The search over the weekend didn’t help.
If anything, finding absolutely nothing just poured gasoline on the rumor machine. Now everyone has a theory about what that means.
Kidnapping.
Runaway.
Secret double life.
Because apparently the complete lack of information just encourages people to fill the gap themselves.
I was halfway through lunch when Candy’s voice floated across the cafeteria.
Not subtle.
Never subtle.
She was holding court at the center of her table, leaning forward like she was about to announce something very important.
Which, according to Candy standards, usually means something very dramatic.
Turns out this time it was her birthday party.
April 25.
Still happening.
Actually—bigger than originally planned.
Candy explained (loud enough for half the cafeteria to hear) that she was going to “dedicate” the party to Jemma.

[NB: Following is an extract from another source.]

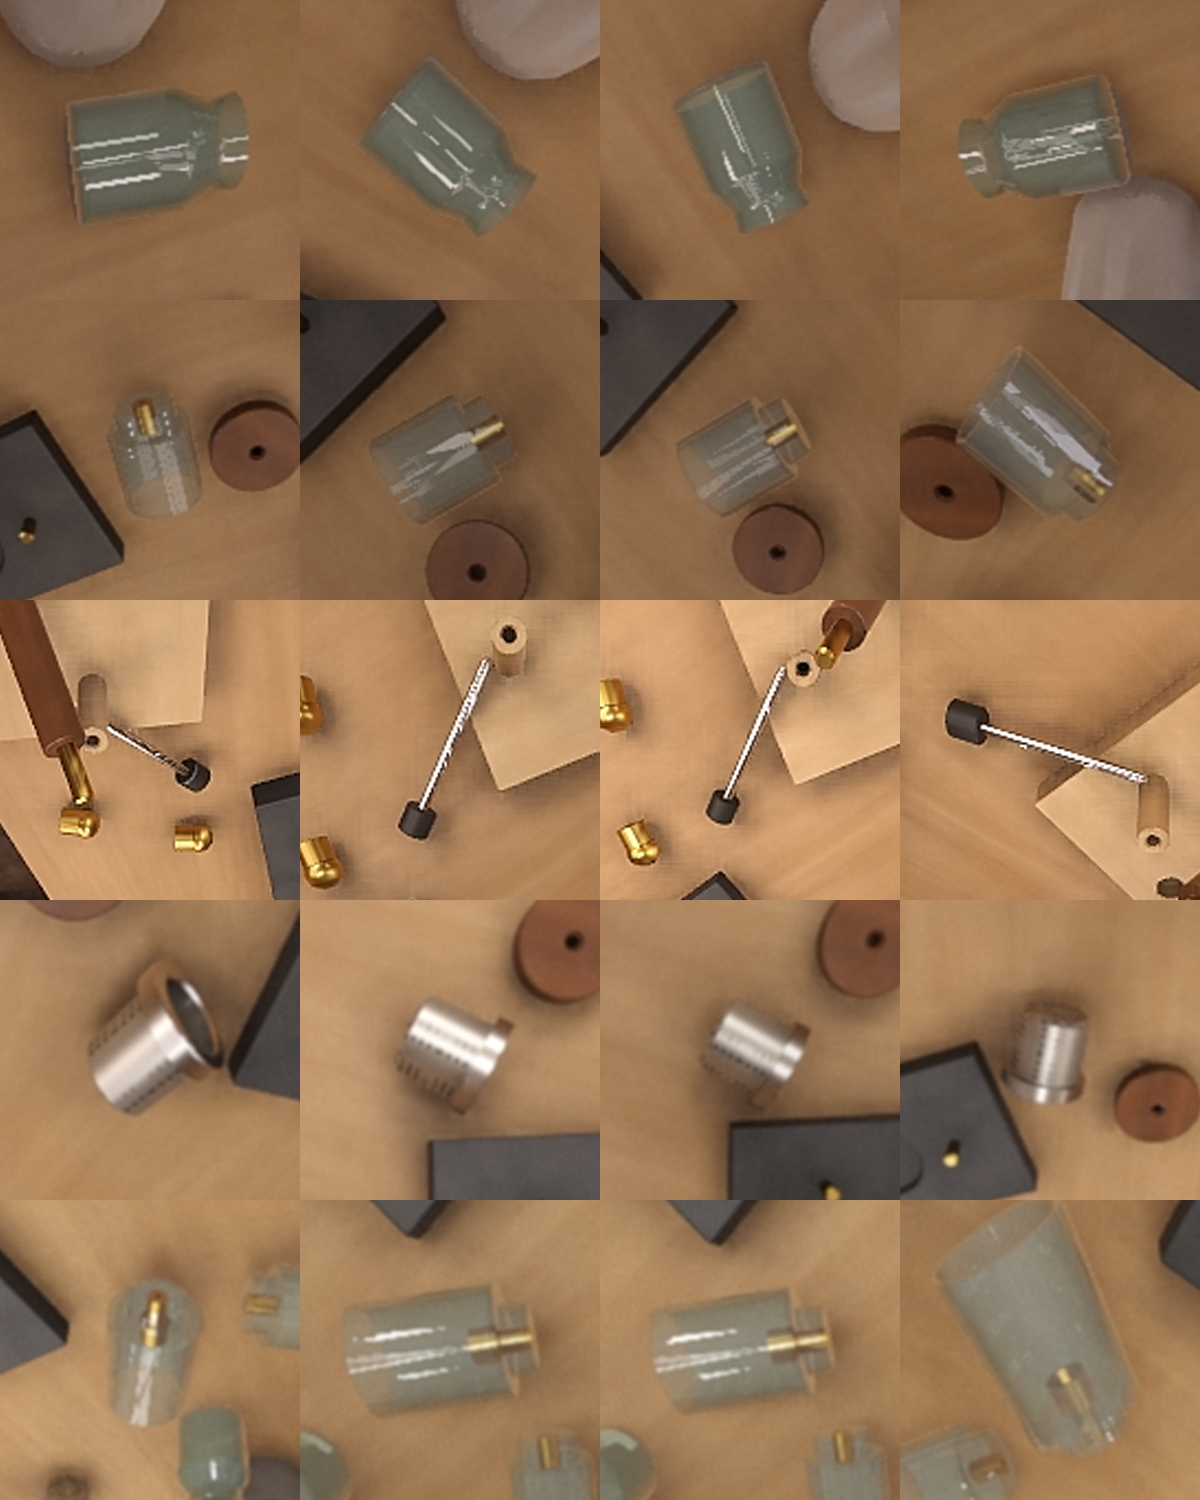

Apparently the idea is that if Jemma is “hiding somewhere for attention,” hearing about the party might convince her to come home.
Because nothing motivates a missing person like a themed birthday event, even if it is eleven days away.
According to Candy, it’s supposed to be supportive.
According to literally everyone with a functioning brain, it’s just Candy finding a way to make the situation about herself.
Meanwhile the rest of the cafeteria kept running its own version of the Jemma investigation.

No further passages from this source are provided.